Mike Cole
GALAXIES OF MEANING
Think of Vallejo eating almost nothing,
smoking hand-rolled cigarettes,
spitting the shreds of tobacco
between his dried lips,
crazed by the black horses
thrashing through his waking dream,
and of Lorca smelling the slaughterhouse
and the Hudson River with its patina of offal
and setting it all to the rhythm of metal flanged heels
on the moon-fringed tiles in Barcelona.
Think of the unnamed and never to be known one
aflame from so far within that what she becomes
or how she is regarded cannot shred the fist
that grapples her to the thrumming engine
carrying her back into galaxies of meaning
that look more like great fires than stars.

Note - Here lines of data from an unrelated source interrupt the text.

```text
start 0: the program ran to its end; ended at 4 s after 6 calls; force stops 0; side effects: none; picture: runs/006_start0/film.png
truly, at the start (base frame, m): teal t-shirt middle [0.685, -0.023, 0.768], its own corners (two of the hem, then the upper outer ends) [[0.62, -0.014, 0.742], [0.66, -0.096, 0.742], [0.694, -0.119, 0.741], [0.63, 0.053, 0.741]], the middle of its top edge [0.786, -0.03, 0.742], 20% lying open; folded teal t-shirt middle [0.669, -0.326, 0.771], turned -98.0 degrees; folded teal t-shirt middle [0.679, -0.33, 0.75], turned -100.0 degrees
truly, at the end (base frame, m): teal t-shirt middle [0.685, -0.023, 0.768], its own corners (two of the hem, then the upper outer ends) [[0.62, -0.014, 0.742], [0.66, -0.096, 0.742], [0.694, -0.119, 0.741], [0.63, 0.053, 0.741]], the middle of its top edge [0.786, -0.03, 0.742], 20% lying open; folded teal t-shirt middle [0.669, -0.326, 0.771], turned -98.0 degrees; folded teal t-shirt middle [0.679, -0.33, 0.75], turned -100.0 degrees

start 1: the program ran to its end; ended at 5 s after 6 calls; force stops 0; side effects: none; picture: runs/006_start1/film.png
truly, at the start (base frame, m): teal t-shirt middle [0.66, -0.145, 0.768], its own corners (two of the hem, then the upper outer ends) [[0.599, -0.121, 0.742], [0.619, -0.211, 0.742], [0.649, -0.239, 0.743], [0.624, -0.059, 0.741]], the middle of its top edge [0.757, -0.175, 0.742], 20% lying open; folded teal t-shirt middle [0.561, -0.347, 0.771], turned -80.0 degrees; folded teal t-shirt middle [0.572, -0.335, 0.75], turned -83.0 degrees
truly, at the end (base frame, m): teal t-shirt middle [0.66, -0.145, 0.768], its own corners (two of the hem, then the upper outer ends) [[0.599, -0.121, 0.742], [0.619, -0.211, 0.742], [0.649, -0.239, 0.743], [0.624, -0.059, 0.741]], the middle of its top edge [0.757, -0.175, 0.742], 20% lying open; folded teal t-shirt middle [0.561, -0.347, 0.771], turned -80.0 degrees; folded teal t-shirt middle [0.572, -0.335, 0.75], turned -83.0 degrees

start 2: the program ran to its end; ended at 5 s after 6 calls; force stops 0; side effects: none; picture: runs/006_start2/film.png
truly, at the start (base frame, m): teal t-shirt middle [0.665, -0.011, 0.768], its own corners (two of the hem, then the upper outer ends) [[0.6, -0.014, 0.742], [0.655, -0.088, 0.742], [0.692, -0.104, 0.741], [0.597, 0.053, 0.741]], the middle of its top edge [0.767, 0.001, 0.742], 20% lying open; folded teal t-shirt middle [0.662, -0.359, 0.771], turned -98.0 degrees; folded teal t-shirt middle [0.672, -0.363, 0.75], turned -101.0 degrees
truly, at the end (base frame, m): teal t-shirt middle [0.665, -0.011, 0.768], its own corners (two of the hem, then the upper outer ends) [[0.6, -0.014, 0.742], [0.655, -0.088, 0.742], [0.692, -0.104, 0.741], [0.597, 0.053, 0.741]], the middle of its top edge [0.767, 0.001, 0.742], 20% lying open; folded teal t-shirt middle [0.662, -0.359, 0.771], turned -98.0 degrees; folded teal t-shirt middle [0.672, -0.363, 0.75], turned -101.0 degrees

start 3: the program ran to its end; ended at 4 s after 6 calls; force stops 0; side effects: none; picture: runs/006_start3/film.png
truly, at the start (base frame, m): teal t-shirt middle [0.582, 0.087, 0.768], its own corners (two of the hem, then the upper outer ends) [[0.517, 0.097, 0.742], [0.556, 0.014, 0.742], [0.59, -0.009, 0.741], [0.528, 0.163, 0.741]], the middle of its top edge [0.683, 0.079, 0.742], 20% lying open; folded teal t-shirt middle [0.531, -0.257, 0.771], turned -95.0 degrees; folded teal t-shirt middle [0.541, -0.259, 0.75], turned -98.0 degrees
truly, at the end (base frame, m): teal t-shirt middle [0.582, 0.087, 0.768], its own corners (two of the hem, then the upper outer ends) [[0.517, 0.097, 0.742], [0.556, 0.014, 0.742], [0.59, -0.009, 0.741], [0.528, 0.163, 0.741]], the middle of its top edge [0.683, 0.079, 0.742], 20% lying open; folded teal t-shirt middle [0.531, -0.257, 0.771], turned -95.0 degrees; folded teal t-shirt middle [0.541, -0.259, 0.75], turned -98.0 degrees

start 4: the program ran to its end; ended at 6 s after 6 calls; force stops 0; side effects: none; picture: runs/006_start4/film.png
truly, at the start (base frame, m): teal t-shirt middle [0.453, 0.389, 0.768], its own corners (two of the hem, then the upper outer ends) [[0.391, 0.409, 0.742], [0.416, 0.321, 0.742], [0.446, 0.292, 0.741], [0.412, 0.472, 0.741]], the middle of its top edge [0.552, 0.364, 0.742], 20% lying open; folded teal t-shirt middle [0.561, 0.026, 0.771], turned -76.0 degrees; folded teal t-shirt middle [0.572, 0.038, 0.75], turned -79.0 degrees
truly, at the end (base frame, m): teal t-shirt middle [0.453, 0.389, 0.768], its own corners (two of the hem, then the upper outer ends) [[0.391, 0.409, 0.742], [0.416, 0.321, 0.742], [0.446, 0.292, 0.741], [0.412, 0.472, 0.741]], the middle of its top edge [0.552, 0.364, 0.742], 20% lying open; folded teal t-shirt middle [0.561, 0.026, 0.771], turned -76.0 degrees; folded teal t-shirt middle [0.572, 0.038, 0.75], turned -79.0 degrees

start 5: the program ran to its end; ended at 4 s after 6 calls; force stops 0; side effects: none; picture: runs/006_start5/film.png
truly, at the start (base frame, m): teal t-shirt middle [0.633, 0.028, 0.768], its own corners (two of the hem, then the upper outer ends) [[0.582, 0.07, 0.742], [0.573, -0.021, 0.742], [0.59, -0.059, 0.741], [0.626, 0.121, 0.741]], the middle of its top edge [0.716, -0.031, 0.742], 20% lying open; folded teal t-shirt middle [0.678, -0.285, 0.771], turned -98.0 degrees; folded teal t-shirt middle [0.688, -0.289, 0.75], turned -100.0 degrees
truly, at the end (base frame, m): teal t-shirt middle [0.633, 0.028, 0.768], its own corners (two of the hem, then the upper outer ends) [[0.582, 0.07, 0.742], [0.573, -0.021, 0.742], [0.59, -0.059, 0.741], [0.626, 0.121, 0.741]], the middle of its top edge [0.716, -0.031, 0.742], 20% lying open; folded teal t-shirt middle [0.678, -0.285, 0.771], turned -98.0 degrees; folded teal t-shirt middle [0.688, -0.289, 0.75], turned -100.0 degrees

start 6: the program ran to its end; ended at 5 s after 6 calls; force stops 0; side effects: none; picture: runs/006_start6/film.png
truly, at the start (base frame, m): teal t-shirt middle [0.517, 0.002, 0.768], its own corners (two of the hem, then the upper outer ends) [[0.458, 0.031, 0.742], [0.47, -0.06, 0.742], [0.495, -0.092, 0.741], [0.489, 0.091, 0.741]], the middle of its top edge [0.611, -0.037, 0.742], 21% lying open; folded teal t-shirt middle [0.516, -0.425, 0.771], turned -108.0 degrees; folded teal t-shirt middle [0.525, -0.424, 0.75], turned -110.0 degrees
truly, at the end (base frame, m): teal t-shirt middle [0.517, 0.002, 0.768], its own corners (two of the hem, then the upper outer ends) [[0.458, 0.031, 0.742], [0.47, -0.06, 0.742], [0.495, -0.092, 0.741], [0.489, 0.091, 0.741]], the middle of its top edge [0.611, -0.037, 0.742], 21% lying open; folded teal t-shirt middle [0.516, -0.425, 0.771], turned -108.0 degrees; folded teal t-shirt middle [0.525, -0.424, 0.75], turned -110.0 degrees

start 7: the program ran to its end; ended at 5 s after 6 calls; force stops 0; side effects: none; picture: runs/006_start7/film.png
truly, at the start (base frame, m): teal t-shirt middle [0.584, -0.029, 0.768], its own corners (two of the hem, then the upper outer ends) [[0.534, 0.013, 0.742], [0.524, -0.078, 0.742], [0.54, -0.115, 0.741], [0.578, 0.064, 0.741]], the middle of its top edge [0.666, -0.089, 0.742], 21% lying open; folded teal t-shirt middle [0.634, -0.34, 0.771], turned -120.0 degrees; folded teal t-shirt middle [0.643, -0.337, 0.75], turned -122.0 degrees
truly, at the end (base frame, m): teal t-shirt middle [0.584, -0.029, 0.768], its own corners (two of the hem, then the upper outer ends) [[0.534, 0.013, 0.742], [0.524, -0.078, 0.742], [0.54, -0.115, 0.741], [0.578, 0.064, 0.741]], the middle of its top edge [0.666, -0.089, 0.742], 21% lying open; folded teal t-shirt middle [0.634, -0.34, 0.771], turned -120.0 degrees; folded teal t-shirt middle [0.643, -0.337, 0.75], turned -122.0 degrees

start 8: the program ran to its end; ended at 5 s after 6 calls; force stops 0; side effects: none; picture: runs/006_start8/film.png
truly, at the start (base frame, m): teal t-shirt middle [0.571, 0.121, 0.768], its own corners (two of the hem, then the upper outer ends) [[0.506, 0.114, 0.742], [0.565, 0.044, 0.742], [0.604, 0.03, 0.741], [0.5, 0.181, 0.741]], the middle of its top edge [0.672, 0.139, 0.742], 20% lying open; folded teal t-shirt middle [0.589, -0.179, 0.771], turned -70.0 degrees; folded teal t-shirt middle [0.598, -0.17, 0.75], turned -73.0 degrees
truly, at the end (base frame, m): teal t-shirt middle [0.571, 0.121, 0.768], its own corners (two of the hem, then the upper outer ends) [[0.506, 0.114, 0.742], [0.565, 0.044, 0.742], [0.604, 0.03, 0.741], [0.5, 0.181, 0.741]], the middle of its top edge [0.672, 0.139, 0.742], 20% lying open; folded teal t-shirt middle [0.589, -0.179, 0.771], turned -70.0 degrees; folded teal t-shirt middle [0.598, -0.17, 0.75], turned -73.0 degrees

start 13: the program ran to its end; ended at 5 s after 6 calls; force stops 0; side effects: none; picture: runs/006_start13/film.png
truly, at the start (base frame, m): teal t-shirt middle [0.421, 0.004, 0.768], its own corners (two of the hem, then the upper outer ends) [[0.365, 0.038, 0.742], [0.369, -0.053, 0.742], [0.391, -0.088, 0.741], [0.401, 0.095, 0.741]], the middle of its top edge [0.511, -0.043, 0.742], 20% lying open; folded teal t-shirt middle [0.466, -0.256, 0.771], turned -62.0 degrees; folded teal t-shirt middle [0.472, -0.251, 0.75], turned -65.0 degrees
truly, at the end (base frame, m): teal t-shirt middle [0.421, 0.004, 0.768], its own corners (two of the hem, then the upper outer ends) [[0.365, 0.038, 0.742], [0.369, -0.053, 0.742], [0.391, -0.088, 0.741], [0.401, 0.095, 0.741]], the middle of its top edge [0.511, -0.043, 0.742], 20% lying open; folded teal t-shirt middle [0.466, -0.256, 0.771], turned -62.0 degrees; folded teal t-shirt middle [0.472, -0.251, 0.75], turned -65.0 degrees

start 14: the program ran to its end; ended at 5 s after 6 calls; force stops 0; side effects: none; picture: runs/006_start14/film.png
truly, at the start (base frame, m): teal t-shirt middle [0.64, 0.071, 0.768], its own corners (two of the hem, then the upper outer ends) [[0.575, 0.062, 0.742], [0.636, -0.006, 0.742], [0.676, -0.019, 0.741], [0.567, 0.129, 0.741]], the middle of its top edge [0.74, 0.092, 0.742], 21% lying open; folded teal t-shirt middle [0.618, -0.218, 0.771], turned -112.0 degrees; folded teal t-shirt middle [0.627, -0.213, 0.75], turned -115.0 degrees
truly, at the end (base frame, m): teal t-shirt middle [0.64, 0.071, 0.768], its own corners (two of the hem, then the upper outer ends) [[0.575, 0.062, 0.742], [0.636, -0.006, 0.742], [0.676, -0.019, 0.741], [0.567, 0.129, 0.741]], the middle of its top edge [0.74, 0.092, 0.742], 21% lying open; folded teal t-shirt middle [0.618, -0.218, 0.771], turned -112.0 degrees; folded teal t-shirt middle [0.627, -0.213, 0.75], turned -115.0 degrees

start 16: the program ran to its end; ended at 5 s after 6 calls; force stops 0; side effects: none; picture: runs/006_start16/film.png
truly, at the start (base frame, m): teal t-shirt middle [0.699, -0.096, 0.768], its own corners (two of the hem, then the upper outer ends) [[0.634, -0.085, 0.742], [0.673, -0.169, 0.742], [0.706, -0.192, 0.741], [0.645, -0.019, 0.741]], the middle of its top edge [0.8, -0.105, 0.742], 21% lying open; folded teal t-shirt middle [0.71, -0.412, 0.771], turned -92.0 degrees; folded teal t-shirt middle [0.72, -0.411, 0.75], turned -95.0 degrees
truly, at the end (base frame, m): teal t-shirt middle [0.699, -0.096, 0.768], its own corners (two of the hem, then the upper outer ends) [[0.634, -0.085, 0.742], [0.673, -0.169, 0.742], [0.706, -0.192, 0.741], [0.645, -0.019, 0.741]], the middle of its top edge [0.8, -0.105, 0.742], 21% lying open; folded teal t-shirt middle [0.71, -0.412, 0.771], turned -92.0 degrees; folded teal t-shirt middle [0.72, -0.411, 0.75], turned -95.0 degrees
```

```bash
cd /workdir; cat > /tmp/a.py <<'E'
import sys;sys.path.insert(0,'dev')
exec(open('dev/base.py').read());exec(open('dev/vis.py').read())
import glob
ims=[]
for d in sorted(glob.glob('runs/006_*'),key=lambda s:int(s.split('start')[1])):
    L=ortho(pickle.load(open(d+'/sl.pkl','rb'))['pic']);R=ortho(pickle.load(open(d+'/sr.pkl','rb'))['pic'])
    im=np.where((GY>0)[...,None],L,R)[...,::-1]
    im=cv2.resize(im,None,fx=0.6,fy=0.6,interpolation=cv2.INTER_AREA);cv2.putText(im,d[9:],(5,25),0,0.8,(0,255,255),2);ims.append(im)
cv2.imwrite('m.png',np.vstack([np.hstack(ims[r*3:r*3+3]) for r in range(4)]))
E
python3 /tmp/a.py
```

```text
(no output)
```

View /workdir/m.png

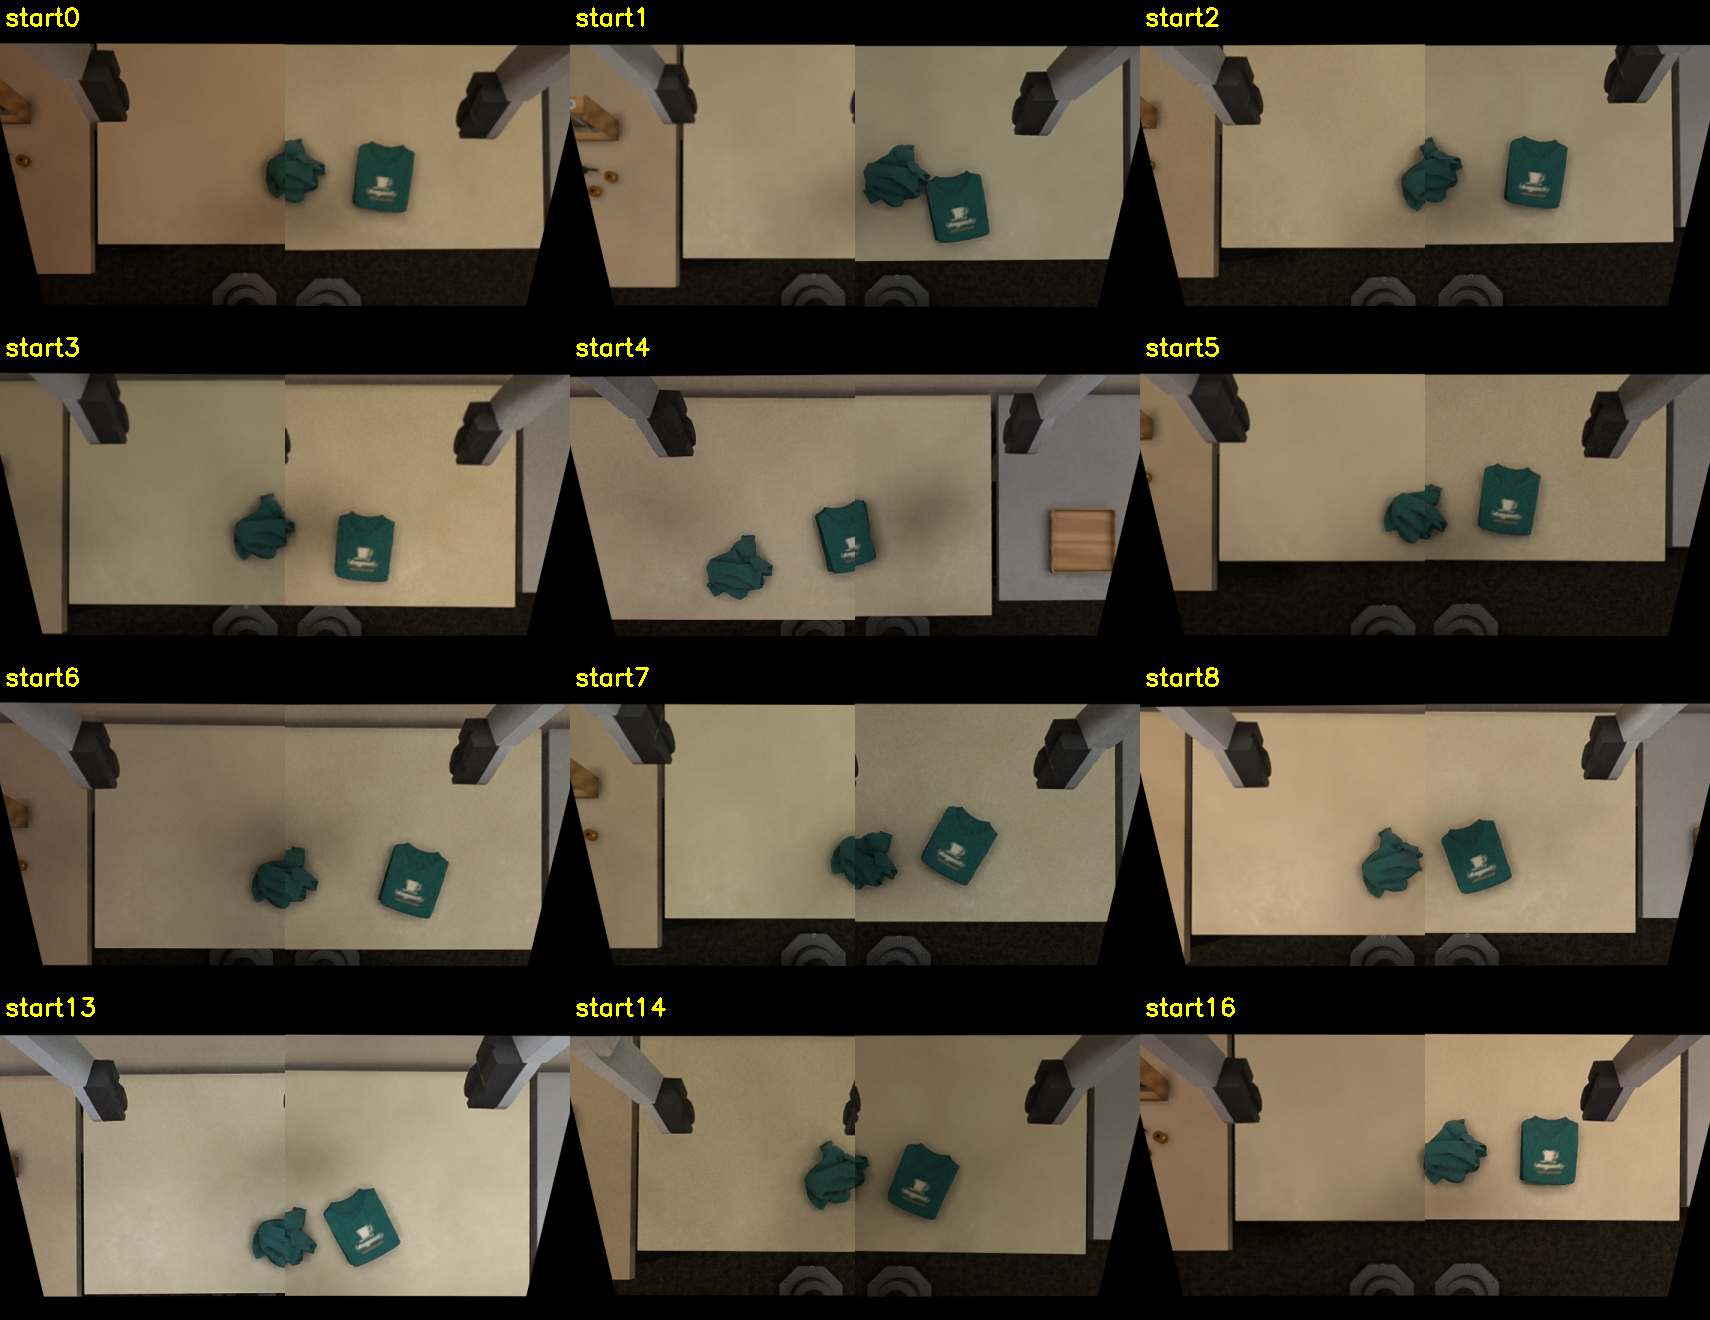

Mike Cole was born in Fresno, California (1948) and graduated from Fresno State College in 1971 when a Fresno poetry awakening led by Philip Levine was underway. His first book, The New Alchemy, is making the rounds of publishers. Over a sporadic 45 year publication history, Mike’s poems have appeared in Antioch Review, Laurel Review, Midland Review, Blast Furnace, Red Savina Review, and other magazines, and in the anthology Highway 99, by Heyday Press. He lives in the Sierra Nevada Foothills near Yosemite National Park.